The Silence by Don Delillo: A Nouveau Roman of Disaster

Delillo's The Silence is a novel that reflects the nature of the modern American mind.

The Silence
The Silence

Lately, because I’ve been running out of room for physical books, I’ve been getting a lot more on my Kindle. When I found that Don Delillo was releasing a new novel, I requested an advanced ebook and read it all in two sittings. There’s a certain very heavy irony in reading a book like this on a screen after spending all day staring at a screen for a day job and then writing a commentary on it on a screen. After all of which, you are now reading this on screen.

The Silence takes place in the year 2022, as a group of friends head out to meet in a Manhattan apartment for a Super Bowl party, all technology ceases to function because of some unknown force. Two of them survive a plane crash. They meet in the apartment to wait out the event, unsure of how to pass the time with no screens to stare at.

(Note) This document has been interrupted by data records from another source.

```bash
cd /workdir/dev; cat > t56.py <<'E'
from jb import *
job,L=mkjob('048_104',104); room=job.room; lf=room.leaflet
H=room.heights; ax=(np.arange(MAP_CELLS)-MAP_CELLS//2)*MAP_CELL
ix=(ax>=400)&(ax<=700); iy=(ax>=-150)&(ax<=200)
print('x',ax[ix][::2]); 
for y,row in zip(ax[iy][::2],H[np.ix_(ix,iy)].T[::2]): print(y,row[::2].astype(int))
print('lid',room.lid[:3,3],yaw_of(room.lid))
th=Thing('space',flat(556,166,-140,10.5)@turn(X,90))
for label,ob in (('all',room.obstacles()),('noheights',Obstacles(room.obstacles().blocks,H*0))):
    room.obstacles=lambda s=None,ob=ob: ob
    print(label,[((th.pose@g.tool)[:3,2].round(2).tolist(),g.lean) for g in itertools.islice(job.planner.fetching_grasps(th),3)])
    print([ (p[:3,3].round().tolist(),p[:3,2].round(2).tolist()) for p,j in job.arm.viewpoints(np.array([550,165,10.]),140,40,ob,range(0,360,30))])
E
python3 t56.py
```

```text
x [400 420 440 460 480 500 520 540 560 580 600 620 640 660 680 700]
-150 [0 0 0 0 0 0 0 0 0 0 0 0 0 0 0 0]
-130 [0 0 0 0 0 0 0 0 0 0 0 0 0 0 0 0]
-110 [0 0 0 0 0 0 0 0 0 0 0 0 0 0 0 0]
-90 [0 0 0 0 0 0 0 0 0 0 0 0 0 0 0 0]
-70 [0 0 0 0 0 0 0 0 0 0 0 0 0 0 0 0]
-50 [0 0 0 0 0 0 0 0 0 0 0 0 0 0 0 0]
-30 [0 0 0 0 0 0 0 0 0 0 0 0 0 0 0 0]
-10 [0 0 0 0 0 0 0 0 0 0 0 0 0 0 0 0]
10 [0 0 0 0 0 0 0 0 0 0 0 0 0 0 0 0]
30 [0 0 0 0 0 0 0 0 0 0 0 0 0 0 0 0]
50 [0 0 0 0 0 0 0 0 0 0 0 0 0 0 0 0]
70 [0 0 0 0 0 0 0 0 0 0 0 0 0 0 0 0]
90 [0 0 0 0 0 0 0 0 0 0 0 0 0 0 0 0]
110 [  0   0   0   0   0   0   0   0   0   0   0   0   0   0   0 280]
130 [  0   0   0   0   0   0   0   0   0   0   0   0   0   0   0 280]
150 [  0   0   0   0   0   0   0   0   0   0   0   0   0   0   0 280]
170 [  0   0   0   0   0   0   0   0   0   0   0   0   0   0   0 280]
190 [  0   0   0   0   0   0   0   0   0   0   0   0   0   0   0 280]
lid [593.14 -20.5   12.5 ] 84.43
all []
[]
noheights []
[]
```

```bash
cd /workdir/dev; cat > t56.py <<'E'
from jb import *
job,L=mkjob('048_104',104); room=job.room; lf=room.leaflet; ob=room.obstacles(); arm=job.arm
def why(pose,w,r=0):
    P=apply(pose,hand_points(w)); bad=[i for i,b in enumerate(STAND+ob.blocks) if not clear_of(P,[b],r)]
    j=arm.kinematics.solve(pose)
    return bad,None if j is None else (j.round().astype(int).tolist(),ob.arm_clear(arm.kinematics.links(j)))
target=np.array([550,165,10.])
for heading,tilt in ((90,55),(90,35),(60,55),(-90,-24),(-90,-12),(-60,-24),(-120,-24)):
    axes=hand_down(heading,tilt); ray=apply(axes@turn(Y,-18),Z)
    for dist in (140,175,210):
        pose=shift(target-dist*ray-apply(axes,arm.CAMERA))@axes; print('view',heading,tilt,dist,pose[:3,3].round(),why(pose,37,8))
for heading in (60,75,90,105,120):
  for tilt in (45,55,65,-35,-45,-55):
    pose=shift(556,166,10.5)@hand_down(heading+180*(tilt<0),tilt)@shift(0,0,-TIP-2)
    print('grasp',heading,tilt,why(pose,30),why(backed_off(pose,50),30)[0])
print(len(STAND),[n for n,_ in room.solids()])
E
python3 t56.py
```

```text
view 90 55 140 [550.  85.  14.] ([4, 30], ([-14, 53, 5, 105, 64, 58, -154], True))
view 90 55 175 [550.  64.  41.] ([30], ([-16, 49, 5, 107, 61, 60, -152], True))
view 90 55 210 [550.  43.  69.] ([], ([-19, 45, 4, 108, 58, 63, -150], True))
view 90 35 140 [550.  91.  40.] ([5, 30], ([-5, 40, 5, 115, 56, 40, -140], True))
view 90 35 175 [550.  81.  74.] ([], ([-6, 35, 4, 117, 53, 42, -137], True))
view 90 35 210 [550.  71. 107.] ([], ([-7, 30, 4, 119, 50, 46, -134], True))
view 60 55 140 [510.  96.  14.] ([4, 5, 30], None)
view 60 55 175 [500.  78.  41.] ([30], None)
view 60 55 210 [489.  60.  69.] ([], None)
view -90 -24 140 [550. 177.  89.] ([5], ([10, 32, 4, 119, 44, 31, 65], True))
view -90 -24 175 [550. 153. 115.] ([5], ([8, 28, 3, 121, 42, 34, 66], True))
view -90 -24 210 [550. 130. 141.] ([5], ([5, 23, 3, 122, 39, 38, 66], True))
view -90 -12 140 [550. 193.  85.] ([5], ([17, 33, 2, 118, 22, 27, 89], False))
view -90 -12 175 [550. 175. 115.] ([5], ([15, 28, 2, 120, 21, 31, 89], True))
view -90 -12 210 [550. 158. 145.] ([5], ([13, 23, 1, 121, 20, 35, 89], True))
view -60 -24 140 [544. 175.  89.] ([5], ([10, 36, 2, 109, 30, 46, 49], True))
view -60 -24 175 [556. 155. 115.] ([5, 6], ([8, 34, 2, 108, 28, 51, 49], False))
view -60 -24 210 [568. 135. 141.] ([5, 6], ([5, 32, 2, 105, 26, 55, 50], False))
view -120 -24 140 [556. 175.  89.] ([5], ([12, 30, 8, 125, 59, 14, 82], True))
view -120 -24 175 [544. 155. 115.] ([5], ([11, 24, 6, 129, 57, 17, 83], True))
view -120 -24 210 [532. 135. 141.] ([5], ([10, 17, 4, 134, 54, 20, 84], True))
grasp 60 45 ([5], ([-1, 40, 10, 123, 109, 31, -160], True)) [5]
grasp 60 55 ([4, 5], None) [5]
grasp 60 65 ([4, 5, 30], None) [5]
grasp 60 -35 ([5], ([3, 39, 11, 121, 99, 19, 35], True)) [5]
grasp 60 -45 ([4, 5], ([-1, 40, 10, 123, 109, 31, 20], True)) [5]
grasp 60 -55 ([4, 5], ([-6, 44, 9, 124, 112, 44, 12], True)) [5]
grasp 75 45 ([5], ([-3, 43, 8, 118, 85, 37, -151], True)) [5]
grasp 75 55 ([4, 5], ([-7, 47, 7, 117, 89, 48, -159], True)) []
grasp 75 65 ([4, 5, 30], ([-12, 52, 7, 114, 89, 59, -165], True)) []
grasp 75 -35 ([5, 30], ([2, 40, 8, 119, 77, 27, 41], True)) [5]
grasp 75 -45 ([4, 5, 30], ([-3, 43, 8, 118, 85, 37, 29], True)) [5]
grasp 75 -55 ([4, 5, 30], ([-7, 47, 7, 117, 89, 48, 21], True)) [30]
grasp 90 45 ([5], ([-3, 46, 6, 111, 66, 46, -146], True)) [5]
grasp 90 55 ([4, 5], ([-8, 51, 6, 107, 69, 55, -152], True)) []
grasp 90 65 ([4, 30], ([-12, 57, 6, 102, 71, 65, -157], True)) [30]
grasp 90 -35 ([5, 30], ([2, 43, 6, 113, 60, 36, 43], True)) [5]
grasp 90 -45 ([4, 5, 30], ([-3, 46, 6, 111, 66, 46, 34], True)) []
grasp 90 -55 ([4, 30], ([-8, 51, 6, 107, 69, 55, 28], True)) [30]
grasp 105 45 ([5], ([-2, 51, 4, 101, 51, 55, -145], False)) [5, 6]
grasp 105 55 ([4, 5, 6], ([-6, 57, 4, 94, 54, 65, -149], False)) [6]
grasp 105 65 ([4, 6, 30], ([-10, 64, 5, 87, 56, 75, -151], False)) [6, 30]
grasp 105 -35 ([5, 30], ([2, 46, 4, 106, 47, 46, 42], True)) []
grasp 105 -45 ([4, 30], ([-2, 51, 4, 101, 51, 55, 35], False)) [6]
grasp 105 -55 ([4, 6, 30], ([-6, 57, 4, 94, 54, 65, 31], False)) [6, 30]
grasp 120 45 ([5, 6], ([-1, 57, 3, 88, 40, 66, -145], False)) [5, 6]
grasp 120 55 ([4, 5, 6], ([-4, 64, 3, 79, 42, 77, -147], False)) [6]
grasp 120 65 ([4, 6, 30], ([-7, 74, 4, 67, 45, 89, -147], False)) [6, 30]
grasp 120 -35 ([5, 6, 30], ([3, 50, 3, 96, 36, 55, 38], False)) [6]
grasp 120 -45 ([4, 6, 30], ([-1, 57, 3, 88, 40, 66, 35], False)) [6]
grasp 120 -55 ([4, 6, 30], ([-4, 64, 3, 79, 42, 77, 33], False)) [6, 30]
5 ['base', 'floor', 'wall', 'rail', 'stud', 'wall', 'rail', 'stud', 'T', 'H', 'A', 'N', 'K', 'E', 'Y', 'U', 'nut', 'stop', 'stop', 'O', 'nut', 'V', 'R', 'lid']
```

Max doesn’t stop watching. He becomes a consumer who had no intention of buying something. One hundred commercials in the next three or four hours.

The Silence reads like the beginnings of an apocalyptic novel, but is intentionally short, terse, and lacking in conflict or climax. Of the books of Delillo’s I’ve read so far (which, I admit, does not include some of his major works like Underworld) this is the least realist, and, in many ways, is antirealist. The dialogue is intentionally affected and unnatural and the characters talk essentially the same. They also act in very odd ways, such a one who begins to monologue an imagined Super Bowl when the TV no longer works. The couple who survives the plane crash have sex in a hospital toilet in a scene stripped of any eroticism. All of the characters monologue like actors in a play when they meet.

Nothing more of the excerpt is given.